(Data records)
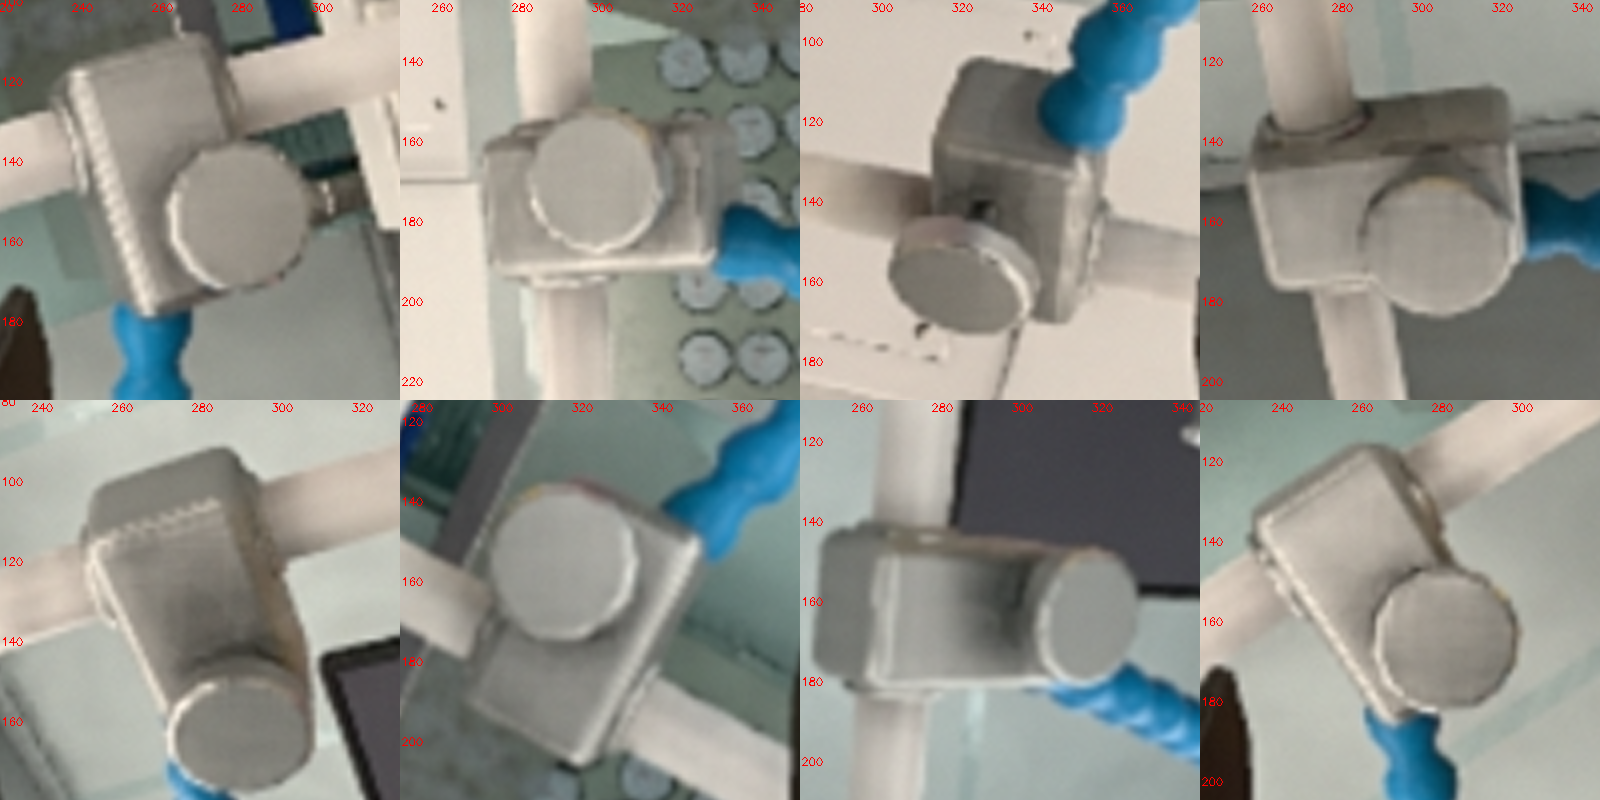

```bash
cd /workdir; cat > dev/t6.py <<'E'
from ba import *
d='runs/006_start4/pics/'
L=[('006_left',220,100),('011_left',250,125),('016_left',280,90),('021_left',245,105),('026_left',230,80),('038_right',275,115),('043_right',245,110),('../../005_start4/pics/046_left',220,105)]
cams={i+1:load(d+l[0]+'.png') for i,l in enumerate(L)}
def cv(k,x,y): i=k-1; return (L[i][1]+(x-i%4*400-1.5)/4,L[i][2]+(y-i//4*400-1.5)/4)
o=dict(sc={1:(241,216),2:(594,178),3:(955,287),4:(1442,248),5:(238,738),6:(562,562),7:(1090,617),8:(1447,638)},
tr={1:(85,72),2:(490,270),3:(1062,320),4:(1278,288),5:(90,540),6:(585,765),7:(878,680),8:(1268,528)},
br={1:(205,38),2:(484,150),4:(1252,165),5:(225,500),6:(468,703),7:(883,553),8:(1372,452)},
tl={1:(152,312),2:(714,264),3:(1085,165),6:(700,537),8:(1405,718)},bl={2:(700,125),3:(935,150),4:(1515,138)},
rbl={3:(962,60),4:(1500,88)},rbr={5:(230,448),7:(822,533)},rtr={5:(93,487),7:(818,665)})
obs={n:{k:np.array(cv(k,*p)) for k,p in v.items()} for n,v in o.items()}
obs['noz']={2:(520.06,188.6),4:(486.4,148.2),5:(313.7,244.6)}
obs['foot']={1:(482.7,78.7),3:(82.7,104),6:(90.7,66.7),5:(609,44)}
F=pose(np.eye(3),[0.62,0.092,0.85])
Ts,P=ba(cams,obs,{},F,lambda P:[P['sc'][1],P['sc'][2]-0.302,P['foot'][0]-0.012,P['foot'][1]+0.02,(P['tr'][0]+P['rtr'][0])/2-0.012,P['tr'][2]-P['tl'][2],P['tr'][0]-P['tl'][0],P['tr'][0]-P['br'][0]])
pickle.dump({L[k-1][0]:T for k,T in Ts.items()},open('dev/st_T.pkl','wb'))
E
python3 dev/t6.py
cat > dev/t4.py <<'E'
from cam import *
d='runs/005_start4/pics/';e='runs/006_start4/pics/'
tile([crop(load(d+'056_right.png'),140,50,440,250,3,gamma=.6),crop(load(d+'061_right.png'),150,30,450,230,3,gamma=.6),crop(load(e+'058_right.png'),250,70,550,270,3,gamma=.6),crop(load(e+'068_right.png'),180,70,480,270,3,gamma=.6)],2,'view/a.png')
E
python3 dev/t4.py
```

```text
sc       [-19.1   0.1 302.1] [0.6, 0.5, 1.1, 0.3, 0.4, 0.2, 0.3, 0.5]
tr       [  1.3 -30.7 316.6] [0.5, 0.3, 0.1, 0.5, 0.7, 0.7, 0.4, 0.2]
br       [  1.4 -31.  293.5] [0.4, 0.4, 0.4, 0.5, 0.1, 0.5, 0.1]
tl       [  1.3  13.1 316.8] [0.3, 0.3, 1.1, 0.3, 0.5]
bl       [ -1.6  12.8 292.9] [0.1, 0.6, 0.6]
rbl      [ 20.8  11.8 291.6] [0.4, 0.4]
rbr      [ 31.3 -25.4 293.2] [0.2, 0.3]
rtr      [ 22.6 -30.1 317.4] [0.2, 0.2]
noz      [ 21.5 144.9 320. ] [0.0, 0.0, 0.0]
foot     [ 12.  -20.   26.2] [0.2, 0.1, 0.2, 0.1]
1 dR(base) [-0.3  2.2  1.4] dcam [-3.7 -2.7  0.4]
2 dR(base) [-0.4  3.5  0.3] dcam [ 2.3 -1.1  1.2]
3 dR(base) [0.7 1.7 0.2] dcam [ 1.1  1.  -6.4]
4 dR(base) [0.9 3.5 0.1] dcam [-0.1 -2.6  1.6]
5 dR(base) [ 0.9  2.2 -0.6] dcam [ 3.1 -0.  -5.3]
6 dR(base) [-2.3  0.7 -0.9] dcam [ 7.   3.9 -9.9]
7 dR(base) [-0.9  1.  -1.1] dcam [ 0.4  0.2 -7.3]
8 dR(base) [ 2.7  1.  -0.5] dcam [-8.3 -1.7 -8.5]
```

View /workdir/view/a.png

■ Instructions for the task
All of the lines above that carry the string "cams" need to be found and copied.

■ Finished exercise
cams={i+1:load(d+l[0]+'.png') for i,l in enumerate(L)}
Ts,P=ba(cams,obs,{},F,lambda P:[P['sc'][1],P['sc'][2]-0.302,P['foot'][0]-0.012,P['foot'][1]+0.02,(P['tr'][0]+P['rtr'][0])/2-0.012,P['tr'][2]-P['tl'][2],P['tr'][0]-P['tl'][0],P['tr'][0]-P['br'][0]])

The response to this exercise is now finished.